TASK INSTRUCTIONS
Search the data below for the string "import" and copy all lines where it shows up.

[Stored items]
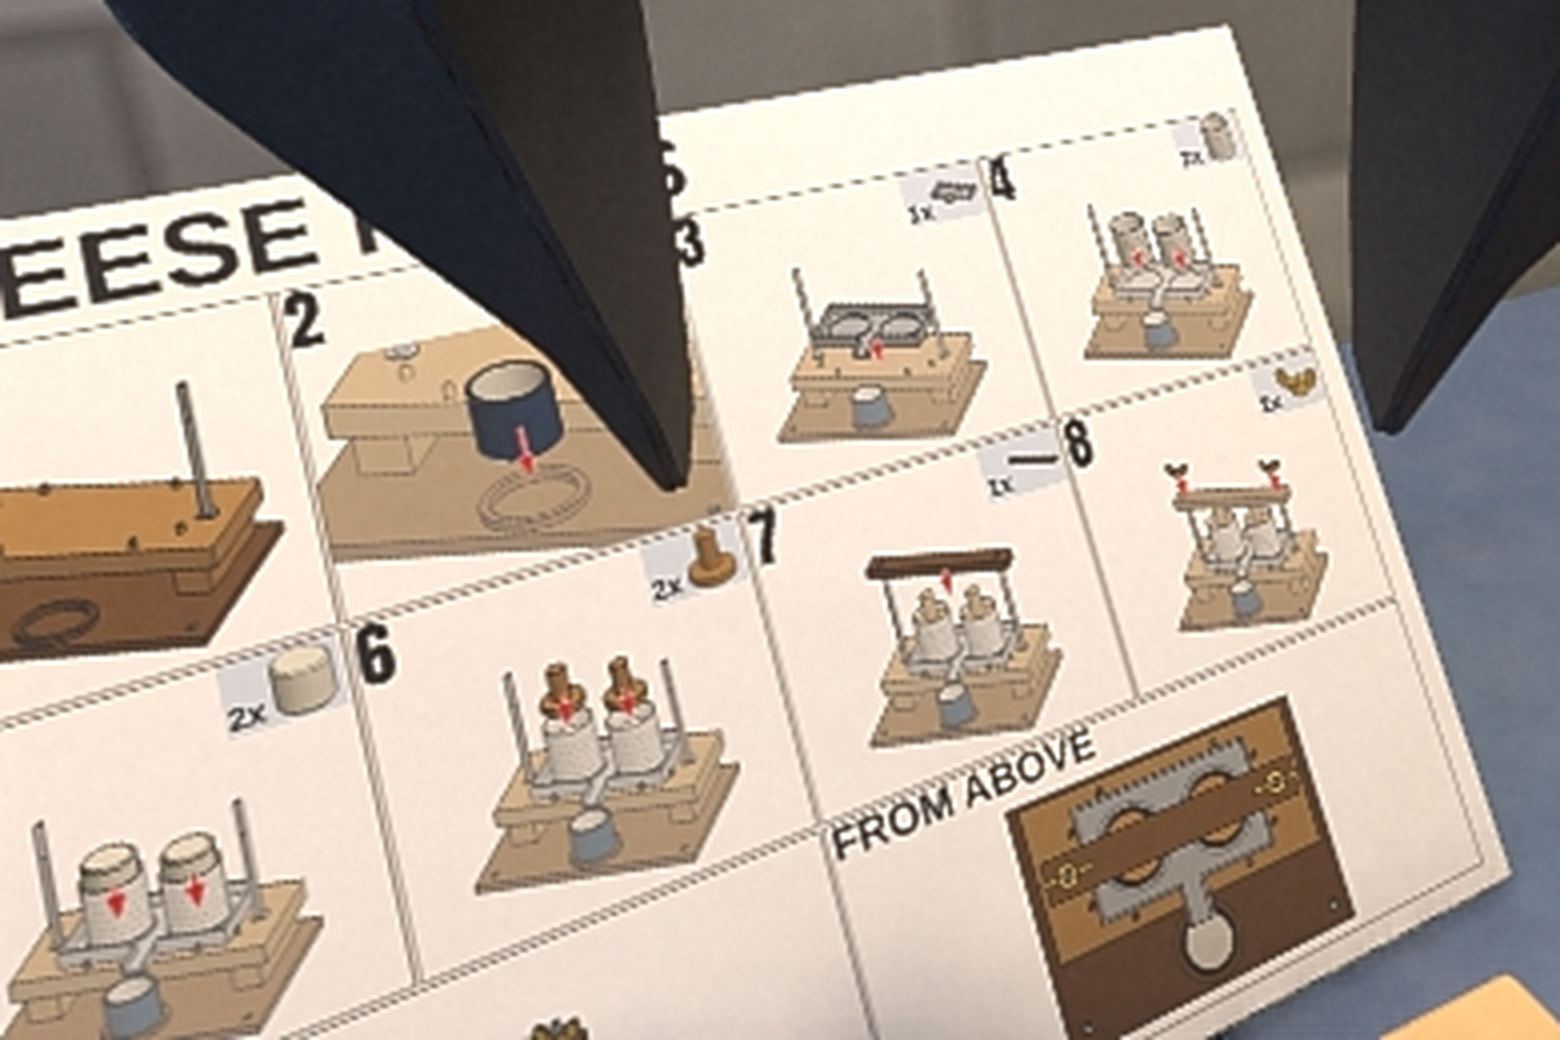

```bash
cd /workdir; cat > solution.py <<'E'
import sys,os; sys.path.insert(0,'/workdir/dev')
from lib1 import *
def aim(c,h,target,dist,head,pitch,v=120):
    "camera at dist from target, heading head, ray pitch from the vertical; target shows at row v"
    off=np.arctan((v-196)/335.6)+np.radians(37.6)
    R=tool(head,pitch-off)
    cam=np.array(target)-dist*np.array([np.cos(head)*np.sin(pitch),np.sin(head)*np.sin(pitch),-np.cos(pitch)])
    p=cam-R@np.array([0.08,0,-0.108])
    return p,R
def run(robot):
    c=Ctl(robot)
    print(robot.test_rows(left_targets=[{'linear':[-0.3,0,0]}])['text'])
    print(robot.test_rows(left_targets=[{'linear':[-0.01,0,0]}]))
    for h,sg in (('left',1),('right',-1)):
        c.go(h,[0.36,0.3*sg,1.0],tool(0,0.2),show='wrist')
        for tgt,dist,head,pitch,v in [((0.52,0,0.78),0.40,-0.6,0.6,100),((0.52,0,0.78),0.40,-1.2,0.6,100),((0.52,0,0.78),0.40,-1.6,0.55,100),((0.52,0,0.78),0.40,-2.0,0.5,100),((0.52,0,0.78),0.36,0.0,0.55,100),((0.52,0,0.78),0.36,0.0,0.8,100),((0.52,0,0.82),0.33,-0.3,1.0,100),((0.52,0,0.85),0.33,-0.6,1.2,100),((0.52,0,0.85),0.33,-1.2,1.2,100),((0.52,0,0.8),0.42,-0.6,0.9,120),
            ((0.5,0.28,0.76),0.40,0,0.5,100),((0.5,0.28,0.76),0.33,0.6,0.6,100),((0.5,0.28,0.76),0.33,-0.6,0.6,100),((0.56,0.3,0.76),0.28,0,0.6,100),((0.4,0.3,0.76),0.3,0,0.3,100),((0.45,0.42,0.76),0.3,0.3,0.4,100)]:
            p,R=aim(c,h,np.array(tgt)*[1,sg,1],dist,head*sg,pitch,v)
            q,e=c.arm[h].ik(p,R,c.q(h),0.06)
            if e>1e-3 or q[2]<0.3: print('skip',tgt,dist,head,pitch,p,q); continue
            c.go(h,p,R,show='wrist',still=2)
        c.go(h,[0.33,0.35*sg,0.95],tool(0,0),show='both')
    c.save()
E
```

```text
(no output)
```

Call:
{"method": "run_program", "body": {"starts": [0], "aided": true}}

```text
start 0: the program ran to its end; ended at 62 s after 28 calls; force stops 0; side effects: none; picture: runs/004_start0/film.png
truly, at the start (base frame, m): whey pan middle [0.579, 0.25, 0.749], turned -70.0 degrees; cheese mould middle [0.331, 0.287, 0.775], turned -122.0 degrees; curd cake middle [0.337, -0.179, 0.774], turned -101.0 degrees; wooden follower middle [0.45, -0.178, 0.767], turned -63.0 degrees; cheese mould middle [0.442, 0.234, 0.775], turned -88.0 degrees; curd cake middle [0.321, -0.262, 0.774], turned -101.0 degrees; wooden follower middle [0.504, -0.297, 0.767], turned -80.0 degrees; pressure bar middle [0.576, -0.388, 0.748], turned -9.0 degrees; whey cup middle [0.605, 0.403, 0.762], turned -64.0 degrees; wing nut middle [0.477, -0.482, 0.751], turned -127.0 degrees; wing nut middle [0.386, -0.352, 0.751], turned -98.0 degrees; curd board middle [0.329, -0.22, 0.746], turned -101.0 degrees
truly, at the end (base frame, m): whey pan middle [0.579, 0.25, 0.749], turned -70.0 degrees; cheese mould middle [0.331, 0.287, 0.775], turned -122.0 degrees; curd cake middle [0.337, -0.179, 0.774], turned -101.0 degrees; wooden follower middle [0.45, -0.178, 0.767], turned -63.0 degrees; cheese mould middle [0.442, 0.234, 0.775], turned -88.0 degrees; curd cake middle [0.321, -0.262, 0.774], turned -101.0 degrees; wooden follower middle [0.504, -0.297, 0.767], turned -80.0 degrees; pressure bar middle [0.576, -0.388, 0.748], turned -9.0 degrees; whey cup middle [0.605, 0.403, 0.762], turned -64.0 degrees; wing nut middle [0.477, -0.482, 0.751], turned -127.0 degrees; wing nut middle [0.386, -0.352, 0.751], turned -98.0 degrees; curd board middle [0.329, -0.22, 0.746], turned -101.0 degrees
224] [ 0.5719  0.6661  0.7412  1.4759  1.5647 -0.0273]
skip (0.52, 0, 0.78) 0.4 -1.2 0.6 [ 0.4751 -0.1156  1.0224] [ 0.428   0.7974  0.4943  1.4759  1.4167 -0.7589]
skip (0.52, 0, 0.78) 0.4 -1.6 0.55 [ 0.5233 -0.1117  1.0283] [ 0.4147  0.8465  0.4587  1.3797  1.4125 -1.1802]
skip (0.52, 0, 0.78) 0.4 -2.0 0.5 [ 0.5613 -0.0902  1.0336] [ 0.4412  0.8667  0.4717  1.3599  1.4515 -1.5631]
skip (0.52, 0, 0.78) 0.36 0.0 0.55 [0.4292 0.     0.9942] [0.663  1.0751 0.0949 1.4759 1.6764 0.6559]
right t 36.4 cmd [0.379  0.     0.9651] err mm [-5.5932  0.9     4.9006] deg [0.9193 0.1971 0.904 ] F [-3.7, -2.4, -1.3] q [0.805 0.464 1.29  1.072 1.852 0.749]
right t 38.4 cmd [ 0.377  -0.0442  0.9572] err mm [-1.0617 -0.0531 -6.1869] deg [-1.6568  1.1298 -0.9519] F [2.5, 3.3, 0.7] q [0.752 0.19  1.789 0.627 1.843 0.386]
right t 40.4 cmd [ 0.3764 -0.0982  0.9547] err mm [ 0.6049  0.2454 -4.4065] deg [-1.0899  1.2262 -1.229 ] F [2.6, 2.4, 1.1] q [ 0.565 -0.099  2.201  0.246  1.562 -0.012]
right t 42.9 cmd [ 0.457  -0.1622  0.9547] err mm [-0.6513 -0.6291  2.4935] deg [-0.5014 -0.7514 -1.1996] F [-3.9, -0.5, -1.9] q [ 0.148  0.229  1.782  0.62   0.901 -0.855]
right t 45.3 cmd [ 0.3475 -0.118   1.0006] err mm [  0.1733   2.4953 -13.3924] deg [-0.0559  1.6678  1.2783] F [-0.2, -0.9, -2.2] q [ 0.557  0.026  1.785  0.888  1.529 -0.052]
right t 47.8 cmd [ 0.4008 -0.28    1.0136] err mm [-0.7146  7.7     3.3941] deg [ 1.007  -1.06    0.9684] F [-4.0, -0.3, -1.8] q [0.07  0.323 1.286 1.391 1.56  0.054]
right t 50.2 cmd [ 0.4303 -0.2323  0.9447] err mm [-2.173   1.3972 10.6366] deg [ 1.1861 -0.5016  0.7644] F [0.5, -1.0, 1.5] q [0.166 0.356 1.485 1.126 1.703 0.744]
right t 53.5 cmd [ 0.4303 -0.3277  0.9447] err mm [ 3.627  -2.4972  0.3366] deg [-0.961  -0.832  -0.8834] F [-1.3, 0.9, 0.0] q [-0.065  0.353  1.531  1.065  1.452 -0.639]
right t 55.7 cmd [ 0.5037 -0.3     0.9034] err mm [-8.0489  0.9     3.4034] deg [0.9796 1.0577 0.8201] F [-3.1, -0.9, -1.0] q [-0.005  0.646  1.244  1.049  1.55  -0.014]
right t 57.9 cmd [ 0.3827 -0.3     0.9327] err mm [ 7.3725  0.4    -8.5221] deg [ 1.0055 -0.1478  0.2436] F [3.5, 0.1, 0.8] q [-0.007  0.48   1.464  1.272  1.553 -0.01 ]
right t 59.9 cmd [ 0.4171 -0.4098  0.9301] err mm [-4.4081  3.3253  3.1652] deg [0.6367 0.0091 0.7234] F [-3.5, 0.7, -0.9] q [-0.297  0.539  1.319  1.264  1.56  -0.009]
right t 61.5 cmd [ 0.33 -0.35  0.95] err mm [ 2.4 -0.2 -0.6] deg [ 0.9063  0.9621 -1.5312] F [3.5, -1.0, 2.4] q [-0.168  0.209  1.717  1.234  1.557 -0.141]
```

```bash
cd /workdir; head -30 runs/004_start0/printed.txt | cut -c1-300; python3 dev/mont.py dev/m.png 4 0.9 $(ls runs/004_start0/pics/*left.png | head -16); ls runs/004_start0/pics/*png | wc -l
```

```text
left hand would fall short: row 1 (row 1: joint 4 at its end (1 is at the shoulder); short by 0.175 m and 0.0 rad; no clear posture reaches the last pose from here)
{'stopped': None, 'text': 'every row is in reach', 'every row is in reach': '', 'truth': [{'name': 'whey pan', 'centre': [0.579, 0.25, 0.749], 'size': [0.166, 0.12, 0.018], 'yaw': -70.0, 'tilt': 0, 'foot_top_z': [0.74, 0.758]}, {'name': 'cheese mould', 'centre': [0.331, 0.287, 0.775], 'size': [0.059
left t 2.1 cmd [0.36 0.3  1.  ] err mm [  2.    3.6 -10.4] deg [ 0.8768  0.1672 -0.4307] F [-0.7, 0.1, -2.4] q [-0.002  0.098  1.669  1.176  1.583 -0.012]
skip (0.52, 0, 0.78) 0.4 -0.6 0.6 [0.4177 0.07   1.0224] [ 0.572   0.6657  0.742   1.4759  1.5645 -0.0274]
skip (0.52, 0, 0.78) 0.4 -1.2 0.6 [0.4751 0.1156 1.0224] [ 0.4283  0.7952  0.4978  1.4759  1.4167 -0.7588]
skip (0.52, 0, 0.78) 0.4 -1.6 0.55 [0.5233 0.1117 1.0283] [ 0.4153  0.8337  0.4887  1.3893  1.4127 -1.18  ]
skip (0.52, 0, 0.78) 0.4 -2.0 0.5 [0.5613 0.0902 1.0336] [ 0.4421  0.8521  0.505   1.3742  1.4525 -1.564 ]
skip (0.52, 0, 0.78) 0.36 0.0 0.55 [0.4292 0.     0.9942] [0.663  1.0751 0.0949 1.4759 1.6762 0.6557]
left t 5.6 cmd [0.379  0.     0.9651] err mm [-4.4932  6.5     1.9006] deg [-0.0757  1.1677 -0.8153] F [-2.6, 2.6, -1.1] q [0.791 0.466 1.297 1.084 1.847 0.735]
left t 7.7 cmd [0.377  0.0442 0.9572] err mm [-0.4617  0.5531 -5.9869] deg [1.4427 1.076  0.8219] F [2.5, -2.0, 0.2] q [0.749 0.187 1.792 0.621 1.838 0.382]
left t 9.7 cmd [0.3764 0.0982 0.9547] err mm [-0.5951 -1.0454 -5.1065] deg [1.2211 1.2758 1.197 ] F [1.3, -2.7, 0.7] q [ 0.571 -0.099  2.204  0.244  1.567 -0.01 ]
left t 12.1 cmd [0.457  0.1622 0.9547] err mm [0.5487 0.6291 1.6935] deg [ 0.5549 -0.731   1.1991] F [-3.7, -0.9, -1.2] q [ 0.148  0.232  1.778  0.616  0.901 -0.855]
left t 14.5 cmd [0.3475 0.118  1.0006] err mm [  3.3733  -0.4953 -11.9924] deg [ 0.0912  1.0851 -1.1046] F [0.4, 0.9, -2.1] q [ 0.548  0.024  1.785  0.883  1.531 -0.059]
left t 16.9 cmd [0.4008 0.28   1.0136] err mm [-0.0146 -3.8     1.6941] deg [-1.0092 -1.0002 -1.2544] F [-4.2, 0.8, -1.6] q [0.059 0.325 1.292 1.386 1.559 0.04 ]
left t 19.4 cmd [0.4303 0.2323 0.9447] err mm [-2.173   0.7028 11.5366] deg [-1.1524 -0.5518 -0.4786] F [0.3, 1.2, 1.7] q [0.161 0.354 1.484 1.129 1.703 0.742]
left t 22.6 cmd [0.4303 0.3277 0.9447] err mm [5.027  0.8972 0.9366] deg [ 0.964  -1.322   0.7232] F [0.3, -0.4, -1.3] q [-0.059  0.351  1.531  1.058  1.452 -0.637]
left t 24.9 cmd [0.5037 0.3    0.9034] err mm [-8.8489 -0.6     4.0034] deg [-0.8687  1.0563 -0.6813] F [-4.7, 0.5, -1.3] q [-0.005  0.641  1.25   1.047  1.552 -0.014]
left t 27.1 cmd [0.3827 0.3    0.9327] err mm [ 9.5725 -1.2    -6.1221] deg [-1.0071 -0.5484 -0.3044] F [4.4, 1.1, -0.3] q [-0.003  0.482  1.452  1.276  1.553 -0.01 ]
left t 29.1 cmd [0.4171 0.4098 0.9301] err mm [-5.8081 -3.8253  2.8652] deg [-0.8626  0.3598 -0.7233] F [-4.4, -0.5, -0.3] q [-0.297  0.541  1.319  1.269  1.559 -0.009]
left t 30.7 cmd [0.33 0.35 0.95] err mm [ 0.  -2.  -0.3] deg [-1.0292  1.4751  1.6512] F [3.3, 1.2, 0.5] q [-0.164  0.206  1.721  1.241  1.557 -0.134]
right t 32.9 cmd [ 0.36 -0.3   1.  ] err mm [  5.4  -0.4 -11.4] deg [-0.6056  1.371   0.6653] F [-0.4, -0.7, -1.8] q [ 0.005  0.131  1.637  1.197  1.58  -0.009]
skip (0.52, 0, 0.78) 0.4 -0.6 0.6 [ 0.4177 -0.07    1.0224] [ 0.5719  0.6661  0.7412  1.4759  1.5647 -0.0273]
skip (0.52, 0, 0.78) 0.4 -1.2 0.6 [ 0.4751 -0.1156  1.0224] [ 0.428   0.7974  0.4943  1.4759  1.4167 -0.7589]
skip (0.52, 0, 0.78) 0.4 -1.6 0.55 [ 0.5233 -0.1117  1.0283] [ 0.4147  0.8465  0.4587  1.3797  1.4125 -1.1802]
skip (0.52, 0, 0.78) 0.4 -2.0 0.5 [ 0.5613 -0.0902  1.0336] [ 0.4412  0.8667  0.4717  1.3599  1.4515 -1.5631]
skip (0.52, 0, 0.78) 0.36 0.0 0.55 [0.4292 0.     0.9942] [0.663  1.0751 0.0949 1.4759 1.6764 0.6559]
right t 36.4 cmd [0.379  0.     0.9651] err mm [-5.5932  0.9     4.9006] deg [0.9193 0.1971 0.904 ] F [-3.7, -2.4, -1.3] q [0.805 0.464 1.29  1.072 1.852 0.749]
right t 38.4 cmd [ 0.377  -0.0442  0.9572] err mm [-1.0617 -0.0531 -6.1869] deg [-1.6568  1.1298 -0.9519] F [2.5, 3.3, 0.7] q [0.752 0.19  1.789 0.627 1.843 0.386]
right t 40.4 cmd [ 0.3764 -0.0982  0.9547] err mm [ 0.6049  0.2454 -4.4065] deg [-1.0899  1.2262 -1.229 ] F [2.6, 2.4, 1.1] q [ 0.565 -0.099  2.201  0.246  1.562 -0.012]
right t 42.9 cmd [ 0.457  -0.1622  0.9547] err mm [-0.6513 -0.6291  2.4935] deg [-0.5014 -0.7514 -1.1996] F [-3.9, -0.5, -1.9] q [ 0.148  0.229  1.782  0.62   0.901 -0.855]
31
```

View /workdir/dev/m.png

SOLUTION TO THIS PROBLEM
import sys,os; sys.path.insert(0,'/workdir/dev')
from lib1 import *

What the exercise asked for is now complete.